More advanced processing techniques, such as Prestack Depth Migration (PSDM), can significantly improve seismic imaging - especially in areas of complex geology. In this example from the Gulf of Mexico, PSDM has improved the imaging of a massive salt body, and sedimentary layers beneath the salt.
Processes such as PSDM take more time, expertise and resources to apply, but accurate 3D seismic images can mean the difference between success or an expensive dry hole.
Our customers usually need the data delivered as fast as possible!
In fact, today's industry demands for ever-faster turnaround of seismic projects necessitates that data now be processed, at least to a preliminary stage, in the field immediately after recording.
This requires equipment and personnel in the field to be almost as sophisticated as those onshore.
We must interpret the seismic data to understand the geology and assess the likelihood of finding oil and gas accumulations.
Geophysicists at CGG interpret the processed seismic data and integrate other geoscientific information to make assessments of where oil and gas reservoirs may be accumulated.

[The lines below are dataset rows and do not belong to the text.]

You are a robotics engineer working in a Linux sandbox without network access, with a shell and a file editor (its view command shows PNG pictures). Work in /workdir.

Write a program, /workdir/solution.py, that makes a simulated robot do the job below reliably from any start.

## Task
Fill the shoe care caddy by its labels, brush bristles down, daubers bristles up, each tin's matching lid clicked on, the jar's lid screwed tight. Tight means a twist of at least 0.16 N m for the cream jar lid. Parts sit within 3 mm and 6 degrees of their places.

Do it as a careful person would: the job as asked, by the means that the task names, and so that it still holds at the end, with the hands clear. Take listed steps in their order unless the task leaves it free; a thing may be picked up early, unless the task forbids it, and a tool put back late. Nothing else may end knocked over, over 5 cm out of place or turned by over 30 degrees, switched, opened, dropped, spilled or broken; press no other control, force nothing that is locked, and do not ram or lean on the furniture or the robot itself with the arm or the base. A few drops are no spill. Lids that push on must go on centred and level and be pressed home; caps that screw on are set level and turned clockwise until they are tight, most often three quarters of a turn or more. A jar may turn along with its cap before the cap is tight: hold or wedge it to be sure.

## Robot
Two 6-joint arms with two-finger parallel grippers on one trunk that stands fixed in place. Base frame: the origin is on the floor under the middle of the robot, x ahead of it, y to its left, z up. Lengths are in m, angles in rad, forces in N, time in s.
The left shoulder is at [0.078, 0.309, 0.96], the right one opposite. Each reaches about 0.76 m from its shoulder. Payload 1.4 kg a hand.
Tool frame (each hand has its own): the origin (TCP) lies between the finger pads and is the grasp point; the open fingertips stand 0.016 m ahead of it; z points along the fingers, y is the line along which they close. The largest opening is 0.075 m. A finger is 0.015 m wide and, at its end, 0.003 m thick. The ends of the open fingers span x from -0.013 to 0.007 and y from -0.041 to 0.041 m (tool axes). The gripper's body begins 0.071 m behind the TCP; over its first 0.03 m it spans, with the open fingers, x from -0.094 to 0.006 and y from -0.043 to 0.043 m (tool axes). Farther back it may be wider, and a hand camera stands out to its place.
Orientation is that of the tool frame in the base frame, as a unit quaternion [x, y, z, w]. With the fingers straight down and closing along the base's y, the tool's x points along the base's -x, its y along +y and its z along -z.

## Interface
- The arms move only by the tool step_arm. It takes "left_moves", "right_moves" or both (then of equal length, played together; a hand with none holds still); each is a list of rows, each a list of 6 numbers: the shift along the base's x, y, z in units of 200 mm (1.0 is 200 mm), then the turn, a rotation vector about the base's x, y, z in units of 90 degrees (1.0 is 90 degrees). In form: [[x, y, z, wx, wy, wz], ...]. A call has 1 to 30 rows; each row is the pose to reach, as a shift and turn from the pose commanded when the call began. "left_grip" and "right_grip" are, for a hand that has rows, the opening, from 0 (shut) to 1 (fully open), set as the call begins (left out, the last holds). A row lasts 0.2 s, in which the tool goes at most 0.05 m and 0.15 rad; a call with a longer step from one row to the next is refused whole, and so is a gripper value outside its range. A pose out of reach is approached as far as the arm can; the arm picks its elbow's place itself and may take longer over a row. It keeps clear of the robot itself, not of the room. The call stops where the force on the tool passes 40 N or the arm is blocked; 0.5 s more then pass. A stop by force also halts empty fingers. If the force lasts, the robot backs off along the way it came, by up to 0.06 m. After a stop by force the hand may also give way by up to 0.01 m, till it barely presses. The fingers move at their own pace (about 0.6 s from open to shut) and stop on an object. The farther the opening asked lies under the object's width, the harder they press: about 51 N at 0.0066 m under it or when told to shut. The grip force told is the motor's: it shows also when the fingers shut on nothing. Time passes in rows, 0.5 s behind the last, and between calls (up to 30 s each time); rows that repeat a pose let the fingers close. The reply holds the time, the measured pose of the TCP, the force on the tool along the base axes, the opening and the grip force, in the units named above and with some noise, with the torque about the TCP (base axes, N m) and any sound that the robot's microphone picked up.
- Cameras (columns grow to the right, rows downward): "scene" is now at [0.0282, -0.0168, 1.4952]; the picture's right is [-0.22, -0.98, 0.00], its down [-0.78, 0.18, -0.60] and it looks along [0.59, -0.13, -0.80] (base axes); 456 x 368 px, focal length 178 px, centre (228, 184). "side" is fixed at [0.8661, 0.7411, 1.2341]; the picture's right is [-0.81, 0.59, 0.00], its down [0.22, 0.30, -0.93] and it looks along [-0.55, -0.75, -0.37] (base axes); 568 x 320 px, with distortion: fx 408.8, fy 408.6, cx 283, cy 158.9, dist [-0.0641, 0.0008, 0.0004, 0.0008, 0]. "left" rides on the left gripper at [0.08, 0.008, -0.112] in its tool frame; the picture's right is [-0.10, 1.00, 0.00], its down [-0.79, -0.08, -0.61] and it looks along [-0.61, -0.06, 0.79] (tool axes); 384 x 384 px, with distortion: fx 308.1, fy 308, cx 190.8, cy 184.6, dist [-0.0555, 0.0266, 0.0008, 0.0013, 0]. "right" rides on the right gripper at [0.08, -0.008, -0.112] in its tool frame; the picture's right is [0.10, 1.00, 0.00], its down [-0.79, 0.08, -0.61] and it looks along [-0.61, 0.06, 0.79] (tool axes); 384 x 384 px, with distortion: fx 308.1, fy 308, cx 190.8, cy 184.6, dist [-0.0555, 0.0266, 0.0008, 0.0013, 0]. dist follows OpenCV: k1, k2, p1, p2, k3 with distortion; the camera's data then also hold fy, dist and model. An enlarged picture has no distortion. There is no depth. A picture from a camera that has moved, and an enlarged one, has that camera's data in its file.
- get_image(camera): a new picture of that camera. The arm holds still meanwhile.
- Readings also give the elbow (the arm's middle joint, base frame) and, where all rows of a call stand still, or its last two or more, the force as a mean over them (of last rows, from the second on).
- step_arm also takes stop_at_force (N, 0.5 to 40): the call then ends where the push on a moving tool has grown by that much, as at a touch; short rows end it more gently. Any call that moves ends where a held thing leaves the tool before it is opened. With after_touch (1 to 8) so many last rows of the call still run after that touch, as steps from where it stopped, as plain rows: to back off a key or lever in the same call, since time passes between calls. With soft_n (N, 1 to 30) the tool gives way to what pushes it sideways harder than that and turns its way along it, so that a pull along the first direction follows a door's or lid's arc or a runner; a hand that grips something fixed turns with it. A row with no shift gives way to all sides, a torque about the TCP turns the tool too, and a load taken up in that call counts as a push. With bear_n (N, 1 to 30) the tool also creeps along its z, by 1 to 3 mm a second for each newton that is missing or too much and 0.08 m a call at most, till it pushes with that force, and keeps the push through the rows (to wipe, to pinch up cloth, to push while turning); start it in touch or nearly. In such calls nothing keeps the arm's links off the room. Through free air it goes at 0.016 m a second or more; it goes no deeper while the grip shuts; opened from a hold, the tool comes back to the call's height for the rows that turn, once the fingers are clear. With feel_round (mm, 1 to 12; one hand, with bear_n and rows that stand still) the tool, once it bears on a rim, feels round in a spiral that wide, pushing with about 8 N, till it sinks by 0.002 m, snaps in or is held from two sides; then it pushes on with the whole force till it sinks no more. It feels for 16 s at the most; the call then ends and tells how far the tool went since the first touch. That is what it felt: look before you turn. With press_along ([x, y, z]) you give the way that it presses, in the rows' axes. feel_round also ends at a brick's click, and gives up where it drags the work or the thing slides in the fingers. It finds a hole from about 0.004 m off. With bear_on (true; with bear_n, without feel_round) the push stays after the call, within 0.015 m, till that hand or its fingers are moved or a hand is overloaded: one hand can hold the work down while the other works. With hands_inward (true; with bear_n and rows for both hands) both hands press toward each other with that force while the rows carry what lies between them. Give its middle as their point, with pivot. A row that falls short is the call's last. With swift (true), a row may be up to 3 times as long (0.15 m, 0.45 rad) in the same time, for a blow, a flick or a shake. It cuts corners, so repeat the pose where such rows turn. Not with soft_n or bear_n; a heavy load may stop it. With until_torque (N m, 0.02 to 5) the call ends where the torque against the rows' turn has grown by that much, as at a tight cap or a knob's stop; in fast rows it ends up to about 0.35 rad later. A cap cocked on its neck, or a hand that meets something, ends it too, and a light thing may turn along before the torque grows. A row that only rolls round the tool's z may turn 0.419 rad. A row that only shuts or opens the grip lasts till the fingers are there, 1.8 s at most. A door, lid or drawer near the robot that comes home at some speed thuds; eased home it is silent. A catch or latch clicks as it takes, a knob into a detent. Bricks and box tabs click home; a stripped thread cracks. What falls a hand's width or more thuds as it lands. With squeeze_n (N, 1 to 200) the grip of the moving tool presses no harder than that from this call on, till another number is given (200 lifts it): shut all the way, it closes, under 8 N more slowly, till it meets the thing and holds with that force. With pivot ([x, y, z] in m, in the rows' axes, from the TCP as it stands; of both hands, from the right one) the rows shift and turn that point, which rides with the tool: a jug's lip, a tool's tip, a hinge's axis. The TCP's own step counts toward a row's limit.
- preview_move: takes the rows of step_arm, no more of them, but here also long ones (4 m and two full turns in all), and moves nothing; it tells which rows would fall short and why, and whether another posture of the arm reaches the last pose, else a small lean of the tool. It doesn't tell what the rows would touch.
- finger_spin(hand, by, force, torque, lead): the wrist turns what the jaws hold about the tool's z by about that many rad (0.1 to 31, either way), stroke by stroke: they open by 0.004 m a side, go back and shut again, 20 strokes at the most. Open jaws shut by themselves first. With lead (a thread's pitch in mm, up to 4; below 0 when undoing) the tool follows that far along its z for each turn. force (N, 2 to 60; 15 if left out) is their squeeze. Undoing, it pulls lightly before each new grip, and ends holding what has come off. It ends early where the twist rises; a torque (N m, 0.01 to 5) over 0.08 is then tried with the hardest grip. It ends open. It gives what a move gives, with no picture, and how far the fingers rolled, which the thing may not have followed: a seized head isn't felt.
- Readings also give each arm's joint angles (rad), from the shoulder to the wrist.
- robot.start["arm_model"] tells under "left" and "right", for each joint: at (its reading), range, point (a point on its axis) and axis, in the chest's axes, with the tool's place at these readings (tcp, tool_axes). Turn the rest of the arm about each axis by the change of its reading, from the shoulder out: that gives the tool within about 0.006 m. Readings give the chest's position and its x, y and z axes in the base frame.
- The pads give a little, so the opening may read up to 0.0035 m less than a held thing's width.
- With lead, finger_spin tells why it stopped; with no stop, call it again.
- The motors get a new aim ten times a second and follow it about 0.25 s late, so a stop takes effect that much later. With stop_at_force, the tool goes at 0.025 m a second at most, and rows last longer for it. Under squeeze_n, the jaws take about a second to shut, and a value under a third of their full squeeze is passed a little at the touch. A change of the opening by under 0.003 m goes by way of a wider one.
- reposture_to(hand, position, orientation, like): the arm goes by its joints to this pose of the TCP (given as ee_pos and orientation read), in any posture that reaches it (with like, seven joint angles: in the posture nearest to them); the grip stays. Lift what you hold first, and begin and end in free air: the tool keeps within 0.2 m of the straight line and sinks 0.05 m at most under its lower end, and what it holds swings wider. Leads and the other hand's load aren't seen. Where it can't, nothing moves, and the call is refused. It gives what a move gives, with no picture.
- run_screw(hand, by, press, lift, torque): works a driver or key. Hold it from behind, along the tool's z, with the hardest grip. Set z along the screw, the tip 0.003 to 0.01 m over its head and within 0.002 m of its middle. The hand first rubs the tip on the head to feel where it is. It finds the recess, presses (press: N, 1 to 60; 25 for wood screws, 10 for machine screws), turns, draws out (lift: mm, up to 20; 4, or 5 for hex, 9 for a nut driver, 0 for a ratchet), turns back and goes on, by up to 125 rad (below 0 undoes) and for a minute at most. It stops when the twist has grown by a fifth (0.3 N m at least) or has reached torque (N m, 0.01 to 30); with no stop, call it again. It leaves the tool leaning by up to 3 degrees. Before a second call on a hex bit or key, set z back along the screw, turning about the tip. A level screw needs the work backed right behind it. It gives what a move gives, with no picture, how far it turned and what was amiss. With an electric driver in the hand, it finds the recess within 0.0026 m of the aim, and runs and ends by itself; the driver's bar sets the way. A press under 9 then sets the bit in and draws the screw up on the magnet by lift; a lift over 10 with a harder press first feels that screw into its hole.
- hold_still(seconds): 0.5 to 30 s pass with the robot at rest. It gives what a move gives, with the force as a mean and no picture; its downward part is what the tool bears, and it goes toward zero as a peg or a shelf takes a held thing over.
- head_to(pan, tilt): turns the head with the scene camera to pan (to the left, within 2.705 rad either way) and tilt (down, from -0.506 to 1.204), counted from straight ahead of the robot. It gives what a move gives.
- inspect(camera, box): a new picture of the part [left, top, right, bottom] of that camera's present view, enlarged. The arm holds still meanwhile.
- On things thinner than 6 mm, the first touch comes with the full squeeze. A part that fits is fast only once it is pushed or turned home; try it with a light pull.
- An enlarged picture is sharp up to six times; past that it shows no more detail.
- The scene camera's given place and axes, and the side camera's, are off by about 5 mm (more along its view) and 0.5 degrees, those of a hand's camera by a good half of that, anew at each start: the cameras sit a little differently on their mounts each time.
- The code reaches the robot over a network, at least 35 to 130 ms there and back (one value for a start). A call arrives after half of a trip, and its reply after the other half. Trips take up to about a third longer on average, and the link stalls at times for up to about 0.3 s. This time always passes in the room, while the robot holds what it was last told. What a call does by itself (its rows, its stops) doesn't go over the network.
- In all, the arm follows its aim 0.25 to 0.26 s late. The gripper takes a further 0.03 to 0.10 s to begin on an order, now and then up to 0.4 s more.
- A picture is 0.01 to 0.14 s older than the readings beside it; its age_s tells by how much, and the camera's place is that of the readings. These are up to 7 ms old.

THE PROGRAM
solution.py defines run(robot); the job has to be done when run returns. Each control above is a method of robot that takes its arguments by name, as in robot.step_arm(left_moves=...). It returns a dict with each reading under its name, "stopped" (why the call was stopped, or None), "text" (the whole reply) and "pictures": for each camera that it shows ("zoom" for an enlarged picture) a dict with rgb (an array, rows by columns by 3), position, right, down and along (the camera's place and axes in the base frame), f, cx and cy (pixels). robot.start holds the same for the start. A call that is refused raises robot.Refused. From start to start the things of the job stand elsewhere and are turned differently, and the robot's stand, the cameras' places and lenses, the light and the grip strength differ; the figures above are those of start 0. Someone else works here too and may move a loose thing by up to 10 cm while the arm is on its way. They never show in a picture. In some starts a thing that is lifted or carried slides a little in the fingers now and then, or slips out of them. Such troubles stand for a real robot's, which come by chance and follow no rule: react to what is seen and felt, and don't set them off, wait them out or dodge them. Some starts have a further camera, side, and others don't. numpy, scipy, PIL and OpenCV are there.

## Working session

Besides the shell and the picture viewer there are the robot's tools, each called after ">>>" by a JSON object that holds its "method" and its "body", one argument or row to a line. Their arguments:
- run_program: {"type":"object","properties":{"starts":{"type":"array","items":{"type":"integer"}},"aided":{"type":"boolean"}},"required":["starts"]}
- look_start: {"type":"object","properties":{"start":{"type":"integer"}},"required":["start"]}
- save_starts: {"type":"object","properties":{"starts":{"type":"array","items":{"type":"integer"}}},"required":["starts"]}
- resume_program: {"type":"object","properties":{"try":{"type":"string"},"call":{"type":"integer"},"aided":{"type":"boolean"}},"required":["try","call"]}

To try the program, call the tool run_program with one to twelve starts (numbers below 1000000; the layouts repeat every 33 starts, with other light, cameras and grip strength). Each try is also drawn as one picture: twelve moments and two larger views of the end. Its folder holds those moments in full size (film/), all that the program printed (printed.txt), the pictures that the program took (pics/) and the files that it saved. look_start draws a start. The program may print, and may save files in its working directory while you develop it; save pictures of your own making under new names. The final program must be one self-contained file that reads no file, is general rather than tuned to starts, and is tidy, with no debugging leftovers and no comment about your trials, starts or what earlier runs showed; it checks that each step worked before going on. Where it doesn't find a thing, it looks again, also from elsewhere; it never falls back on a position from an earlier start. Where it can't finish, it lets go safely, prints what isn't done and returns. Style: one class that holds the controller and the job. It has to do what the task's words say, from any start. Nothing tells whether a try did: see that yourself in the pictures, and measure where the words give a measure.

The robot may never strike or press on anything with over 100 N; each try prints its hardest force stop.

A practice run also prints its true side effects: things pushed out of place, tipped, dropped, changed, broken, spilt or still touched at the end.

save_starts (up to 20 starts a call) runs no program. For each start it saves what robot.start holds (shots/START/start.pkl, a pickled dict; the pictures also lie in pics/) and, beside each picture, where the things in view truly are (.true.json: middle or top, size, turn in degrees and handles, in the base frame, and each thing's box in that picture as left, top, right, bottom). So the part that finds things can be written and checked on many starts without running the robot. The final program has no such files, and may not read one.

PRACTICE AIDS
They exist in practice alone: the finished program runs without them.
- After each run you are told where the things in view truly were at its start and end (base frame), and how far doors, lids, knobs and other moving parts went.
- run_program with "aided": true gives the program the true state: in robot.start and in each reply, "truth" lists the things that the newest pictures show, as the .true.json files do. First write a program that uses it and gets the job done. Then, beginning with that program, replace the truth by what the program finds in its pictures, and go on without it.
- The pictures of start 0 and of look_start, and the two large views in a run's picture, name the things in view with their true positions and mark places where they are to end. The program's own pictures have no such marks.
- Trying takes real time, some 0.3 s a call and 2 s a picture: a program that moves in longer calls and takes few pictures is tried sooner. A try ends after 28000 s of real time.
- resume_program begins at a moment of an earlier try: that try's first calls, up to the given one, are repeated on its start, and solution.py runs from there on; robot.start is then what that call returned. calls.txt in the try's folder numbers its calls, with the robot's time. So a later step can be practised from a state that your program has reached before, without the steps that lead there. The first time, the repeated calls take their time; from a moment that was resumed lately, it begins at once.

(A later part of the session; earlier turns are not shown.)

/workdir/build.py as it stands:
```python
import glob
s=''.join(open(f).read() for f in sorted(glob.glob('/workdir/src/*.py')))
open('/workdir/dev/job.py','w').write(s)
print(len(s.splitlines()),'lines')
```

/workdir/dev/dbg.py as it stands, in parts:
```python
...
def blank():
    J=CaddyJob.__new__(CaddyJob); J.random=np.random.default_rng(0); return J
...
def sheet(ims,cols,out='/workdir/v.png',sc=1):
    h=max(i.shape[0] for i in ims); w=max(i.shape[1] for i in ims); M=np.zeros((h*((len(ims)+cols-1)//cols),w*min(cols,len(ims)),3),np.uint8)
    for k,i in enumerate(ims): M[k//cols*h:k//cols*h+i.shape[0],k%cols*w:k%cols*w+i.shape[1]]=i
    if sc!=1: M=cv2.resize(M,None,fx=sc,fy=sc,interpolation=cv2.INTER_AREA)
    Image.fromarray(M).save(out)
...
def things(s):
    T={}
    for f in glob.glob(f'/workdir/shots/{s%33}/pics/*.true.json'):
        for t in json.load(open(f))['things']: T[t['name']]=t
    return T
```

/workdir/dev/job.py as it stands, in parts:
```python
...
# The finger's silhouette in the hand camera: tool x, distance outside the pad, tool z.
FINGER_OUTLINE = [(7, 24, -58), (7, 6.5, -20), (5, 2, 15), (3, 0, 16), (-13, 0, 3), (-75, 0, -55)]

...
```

Powered by advanced supercomputer, rapid data loading, high-speed networking and high-resolution graphics, CGG visualization centers provide the ability to display and manipulate complex volumes of 3D data in a collaborative, team environment.
The result is better interpretation of more data, in less time.
CGG offers a broad range of advanced interpretation services including PSDM, seismic attribute analysis amplitude variation with offset (AVO) analysis and reservoir characterization.
Our visualization centers enhance our ability to integrate additional geophysical and geologic data such as well logs, and to visualize and rapidly mature prospects for testing.
The end product of all this work and technology is a graphic 3D representation of the earth's subsurface geologic structure.
Based largely on this information, exploration companies will decide where (or if!) to drill for oil and gas.
This example represents over 600 square kilometers of complex geology down to a depth of more than 6,000 meters!